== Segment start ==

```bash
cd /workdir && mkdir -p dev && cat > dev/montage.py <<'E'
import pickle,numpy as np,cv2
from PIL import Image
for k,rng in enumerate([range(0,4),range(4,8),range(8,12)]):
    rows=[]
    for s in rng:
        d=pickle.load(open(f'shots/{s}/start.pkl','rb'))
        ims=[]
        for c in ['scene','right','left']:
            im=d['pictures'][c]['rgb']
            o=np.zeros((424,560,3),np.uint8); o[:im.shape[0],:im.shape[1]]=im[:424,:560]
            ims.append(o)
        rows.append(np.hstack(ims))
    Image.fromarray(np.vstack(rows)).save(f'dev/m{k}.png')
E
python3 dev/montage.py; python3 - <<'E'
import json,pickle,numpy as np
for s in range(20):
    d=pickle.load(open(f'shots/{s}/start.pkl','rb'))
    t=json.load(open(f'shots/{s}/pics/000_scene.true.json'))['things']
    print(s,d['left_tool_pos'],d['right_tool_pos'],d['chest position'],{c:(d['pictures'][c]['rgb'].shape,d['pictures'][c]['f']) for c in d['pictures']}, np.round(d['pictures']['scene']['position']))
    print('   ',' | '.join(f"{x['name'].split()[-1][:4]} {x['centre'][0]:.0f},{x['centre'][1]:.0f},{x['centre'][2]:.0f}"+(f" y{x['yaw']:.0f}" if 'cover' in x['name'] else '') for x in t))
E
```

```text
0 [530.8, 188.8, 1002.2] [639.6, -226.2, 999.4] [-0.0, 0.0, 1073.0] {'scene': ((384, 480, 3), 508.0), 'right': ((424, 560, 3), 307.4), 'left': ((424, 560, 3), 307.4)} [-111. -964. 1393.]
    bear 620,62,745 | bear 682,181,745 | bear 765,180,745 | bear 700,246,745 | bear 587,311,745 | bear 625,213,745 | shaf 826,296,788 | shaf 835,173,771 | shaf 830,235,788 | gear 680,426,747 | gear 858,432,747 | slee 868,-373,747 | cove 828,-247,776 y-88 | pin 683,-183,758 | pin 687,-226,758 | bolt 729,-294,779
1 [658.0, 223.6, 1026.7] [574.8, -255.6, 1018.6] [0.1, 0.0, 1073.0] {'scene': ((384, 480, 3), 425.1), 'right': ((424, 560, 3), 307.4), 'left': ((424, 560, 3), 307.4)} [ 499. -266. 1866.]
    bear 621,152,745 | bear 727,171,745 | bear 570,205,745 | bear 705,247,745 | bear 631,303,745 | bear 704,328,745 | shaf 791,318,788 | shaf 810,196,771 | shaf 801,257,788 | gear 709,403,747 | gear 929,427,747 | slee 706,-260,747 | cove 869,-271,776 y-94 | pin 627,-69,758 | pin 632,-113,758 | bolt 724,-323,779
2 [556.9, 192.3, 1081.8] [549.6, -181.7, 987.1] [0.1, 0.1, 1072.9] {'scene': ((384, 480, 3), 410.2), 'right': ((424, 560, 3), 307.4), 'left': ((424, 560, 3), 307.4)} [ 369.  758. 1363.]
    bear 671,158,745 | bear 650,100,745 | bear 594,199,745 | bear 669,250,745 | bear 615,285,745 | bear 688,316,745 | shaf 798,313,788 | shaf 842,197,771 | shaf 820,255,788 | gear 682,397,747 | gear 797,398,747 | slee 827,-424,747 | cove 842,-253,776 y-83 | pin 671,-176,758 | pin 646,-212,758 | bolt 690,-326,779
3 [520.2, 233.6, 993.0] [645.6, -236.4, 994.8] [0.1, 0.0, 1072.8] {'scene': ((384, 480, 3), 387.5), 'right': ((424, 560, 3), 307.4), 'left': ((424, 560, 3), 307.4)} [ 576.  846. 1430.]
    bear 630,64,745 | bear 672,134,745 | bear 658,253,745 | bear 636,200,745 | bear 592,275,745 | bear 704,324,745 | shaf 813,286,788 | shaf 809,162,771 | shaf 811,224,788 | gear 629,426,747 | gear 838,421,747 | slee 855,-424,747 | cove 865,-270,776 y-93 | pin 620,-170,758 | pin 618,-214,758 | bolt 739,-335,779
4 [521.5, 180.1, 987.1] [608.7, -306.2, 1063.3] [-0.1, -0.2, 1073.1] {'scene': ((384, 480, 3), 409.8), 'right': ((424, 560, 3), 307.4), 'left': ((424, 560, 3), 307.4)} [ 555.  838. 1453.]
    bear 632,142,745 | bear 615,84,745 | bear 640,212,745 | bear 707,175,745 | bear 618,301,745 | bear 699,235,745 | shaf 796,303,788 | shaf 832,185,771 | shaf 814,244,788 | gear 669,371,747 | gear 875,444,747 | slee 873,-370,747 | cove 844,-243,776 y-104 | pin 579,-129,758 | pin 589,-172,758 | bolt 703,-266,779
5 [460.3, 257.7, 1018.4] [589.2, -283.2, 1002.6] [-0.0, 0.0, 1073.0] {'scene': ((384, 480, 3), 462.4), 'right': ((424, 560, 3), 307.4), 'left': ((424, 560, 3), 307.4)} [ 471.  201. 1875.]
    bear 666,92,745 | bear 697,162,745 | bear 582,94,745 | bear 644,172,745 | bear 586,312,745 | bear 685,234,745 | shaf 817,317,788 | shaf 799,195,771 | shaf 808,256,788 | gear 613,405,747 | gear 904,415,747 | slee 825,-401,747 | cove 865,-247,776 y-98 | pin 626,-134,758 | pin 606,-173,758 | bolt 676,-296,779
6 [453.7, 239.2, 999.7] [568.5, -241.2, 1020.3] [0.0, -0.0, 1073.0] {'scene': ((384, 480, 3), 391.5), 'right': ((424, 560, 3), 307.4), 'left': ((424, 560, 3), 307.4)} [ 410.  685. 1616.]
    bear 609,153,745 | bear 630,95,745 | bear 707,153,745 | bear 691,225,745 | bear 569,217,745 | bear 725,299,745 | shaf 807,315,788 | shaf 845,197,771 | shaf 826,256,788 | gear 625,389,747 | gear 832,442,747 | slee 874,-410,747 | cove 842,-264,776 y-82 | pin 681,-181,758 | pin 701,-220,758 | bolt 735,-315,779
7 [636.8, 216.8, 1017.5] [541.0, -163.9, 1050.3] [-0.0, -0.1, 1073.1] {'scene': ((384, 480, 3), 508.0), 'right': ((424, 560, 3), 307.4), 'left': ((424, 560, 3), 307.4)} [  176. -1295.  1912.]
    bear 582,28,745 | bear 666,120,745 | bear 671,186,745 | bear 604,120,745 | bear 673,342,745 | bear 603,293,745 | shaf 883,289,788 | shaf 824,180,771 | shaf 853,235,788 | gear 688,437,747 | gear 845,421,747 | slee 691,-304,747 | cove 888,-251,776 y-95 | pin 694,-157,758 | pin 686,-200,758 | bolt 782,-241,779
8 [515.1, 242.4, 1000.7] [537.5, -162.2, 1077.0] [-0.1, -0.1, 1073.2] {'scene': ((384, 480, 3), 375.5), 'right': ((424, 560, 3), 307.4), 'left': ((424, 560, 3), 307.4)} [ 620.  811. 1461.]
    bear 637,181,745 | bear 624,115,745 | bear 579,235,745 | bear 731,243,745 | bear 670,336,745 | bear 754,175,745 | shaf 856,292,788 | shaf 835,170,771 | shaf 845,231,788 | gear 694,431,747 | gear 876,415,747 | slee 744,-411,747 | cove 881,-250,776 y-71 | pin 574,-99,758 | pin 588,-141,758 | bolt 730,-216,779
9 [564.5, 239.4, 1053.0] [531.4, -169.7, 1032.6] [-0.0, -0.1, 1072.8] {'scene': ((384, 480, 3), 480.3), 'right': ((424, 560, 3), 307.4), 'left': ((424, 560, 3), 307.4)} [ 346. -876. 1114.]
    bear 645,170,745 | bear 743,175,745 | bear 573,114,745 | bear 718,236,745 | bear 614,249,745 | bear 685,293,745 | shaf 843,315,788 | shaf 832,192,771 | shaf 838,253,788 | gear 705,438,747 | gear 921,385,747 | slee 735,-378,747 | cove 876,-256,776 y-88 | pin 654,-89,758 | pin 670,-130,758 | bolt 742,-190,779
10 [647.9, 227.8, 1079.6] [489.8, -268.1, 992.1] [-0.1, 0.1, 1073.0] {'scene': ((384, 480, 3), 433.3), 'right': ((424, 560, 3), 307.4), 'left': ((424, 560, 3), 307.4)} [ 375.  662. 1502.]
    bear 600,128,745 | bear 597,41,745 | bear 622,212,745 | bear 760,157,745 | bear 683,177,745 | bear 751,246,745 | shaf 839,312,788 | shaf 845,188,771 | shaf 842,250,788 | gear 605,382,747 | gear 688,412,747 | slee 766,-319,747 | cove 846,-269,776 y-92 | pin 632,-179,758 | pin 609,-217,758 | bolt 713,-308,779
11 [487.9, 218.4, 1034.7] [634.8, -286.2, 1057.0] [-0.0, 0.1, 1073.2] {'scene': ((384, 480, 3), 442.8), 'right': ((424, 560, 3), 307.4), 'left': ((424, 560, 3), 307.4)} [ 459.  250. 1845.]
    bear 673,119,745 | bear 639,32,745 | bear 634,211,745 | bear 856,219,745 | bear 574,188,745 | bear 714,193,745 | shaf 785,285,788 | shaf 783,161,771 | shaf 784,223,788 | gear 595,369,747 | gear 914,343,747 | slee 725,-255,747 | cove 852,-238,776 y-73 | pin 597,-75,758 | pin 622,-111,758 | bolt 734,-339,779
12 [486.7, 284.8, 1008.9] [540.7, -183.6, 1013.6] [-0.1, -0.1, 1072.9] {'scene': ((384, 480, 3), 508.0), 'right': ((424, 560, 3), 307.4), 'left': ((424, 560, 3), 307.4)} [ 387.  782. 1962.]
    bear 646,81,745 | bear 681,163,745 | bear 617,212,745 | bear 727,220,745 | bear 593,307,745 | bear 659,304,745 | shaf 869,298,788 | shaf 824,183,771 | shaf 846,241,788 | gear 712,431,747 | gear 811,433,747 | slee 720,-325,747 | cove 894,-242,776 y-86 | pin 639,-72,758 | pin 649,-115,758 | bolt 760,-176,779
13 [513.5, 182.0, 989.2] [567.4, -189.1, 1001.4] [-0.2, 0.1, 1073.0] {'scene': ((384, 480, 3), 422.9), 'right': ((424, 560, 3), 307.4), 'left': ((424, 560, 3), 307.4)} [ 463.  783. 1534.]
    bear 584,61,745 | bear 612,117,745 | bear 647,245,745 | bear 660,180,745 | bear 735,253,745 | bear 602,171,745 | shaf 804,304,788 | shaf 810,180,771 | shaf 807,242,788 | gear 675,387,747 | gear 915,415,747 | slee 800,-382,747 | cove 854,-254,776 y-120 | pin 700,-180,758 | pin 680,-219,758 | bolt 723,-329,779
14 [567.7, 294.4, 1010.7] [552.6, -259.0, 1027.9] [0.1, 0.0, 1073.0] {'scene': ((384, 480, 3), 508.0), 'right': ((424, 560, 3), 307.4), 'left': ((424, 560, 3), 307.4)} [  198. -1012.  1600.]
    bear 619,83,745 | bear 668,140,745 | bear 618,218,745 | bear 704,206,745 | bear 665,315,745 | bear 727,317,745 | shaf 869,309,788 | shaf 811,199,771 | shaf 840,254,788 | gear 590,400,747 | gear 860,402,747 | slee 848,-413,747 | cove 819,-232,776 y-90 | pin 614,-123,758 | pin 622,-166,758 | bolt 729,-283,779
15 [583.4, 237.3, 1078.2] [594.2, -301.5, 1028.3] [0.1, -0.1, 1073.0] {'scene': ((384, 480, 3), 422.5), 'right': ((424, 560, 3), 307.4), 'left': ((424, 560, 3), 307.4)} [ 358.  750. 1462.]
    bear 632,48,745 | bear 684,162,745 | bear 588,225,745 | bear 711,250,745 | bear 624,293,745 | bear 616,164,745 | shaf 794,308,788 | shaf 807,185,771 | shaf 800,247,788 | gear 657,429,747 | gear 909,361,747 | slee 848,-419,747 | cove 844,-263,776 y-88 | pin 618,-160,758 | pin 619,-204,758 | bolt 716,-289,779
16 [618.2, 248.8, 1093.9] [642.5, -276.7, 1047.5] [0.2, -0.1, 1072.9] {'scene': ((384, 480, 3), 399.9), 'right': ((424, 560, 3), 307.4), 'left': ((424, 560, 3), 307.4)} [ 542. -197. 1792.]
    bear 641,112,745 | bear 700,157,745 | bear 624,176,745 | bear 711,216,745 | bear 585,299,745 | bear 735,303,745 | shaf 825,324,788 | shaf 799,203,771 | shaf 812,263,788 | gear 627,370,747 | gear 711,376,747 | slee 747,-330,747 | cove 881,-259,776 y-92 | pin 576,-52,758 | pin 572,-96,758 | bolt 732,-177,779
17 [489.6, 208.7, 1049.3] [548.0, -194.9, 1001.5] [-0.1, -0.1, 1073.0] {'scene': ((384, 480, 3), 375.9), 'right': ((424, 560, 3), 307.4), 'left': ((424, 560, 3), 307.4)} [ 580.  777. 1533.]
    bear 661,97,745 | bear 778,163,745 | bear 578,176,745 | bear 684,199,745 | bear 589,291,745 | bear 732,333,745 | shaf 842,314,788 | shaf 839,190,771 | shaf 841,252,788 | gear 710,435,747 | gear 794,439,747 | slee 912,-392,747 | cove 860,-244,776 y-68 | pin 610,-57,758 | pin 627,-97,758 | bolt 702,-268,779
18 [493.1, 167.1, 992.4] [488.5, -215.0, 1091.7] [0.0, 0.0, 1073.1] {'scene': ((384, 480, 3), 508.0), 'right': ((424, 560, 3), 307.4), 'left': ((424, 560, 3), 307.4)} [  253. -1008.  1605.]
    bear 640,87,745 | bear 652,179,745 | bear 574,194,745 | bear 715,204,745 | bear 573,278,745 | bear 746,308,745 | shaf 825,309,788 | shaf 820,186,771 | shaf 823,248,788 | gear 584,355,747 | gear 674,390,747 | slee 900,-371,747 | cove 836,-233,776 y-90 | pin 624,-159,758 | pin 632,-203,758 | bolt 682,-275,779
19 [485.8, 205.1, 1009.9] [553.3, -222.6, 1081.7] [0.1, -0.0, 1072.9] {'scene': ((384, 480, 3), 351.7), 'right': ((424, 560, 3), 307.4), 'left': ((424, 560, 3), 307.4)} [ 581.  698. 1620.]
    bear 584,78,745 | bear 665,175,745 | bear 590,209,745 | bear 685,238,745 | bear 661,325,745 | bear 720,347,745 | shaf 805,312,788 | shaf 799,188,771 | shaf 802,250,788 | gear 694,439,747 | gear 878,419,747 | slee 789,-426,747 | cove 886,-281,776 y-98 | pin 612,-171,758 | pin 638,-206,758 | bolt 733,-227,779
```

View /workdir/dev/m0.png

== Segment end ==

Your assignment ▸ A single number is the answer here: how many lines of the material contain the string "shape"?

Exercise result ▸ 2